Чтения о русской поэзии - страница 13



Мы с вами вспоминали уже «Грамматику» Мелетия Смотрицкого (1619 год); одна из статей этой книги носит название «О просодии стихотворной» – это серьезная попытка создать метрическую систему, пригодную для восточных славян. Но и Смотрицкому пришлось взять за образец латинский учебник, составленный иезуитом Альваром; к тому же теория стихосложения, созданная Смотрицким, оказалась головоломно-сложной, искусственной – до применения ее на практике дело так и не дошло. Многочисленные переводы польских руководств по версификации заполонили в царствование Алексея Михайловича книжный рынок, силлабическая теория победила практически без борьбы.

Знаменитейший поэт этой эпохи – Симеон Полоцкий. Белорус, выученик Киево-Могилянской академии. Ловкий царедворец, воспитатель детей Алексея Михайловича: царевича Алексея, впоследствии и царевича Федора.

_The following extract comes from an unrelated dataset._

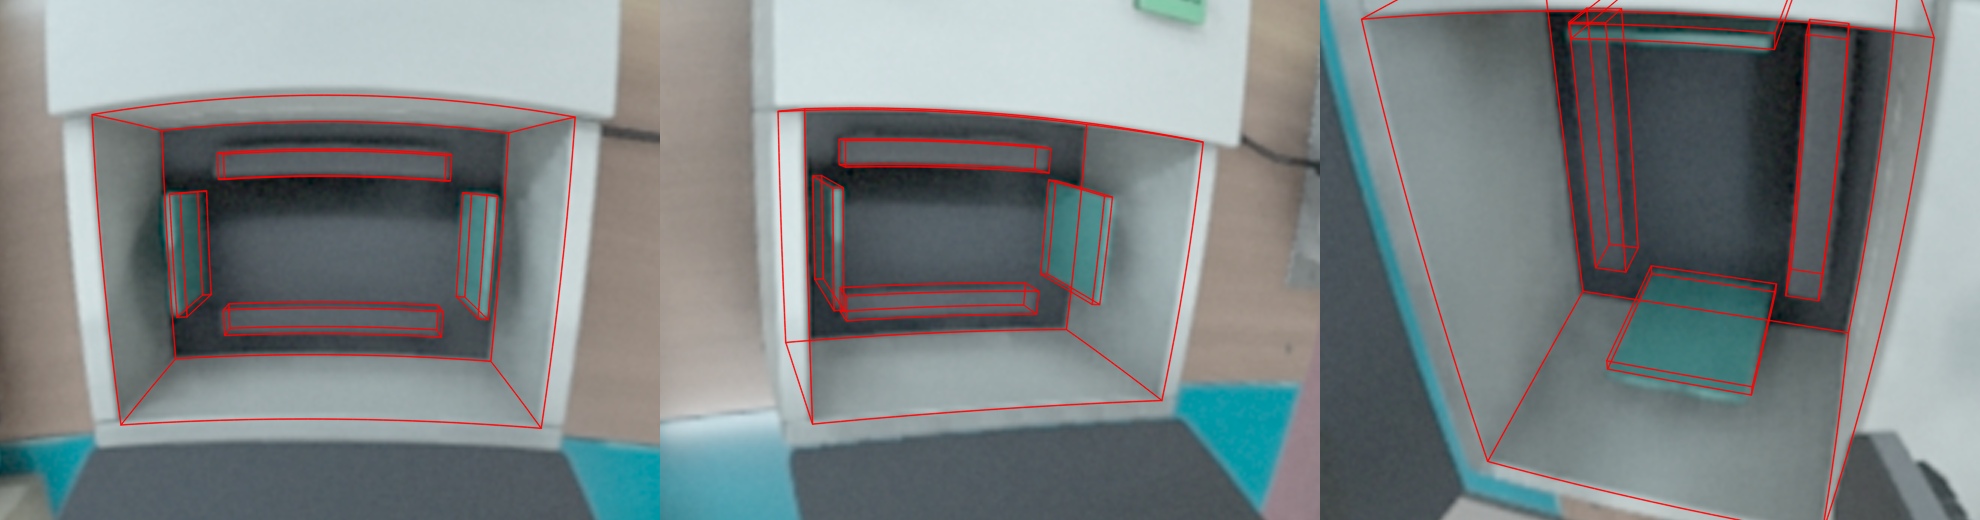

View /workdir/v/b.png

Первый профессиональный писатель в России, творивший за гонорар. Драматург. Чистый западник, для которого «неученая» русская культура как бы и не существовала – настолько он презирал ее.

И вот в русской литературе – где бережно сохранялось, где существовало уже вторую сотню лет завещание Нила Сорского («Молю вас, повергните тело мое в пустыни сей, да изъедят е зверие и птица, понеже согрешило есть ко Богу и недостойно есть погребения». И дальше: «Мне потщание, елико по силе моей, что бых не сподоблен чести и славы века сего никоторые, яко же в житии сем, тако и по смерти»), – в этой литературе царствует отныне широколицый такой просветитель, который знает себе цену, имеет гигиеническую привычку исписывать «по полу тетради» в день, «зело мелко и уписисто», и за жемчужины поэзии и мудрости, типа:

Земли три части мокнут под водами,
четверта токмо суха под ногами,
всех есть ходящих и разум имущих,
                                                     и зверей сущих, —

или:

Хотяй чистоту свою сохранити,
должен есть с полом противным не жити.
Сожитие бо похоть возбуждает,
                                                     девства лишает, —

или еще:

Что либо по аеру пернато летает,
того стомах лакомо во пищу желает, —

за все это прилежно взимает гонорары, имеет своих лошадей, кареты, прислугу. «Трудящийся достоин пропитания…» Имеет, главное, высокую самооценку, превосходное самочувствие – плохой знак для человека духовной жизни.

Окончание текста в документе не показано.